Need to Read: July 2026


June 30, 2026

Tim Ehrenberg, of “Tim Talks Books” and president of the Nantucket Book Foundation, gives his picks for summer reading.



It’s July and everyone on Nantucket will be searching for their favorite beach read of the

summer, and a worthy contender this season is The Shampoo Effect by Jenny Jackson. From the author of Pineapple Street, this book should be packed in everyone’s beach bag and atop every reader’s beach towel. If you are missing an Elin Hilderbrand summer novel this year, The Shampoo Effect is the book for you. It introduces a group of friends with underlying and simmering tensions that build and build and build (aka the shampoo effect) as the summer and plot progress. Every chapter is told from a different perspective in the friend group, and each dramatic event and plot twist keep the pages turning. You’ll see yourself and your own relationships in this story, but ultimately be thankful that the drama isn’t yours to deal with, just yours to soak up and binge on your favorite beach this summer.

The Bidens spend every Thanksgiving on Nantucket, and for that, I feel a connection. How fascinating it was to get into the mind of former First Lady Dr. Jill Biden and see through her own eyes her View from the East Wing and her time in the White House. She became first lady at a complicated time in American history, at the height of COVID-19 and right after the January 6 insurrection, inheriting a country perhaps as divided as it ever has been. She made history as the first ever first lady to hold an outside job while her husband was in office, continuing to work as a professor at a nearby community college.
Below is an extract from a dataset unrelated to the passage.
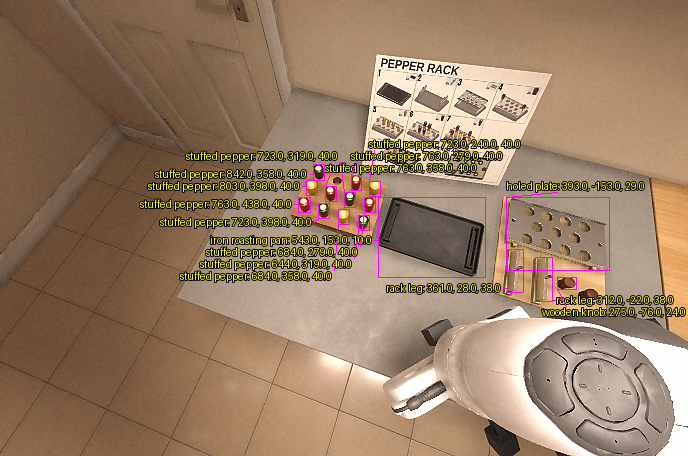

I will be in conversation with former First Lady Dr. Jill Biden discussing View from the East Wing at the Nantucket Dreamland on Saturday, July 18, at 11 a.m. nantucketdreamland.org

I love a good ghost story, and this novel has four of them. Aubrey Lamb inherits her father’s stake in a sizable farm in Tennessee, and when she arrives there, four ghosts are watching and observing her. Meet Aubrey’s ancestors. This is an epic family drama with a twist—the characters driving the narrative are both the living and the dead. I loved the concept of this novel; the writing was witty, fresh and propulsive; and I couldn’t get the ghosts out of my head. Apparently, the dead are relentless gossips, or at least the dead in this book are. For something a little different this summer, pick up The Great Wherever.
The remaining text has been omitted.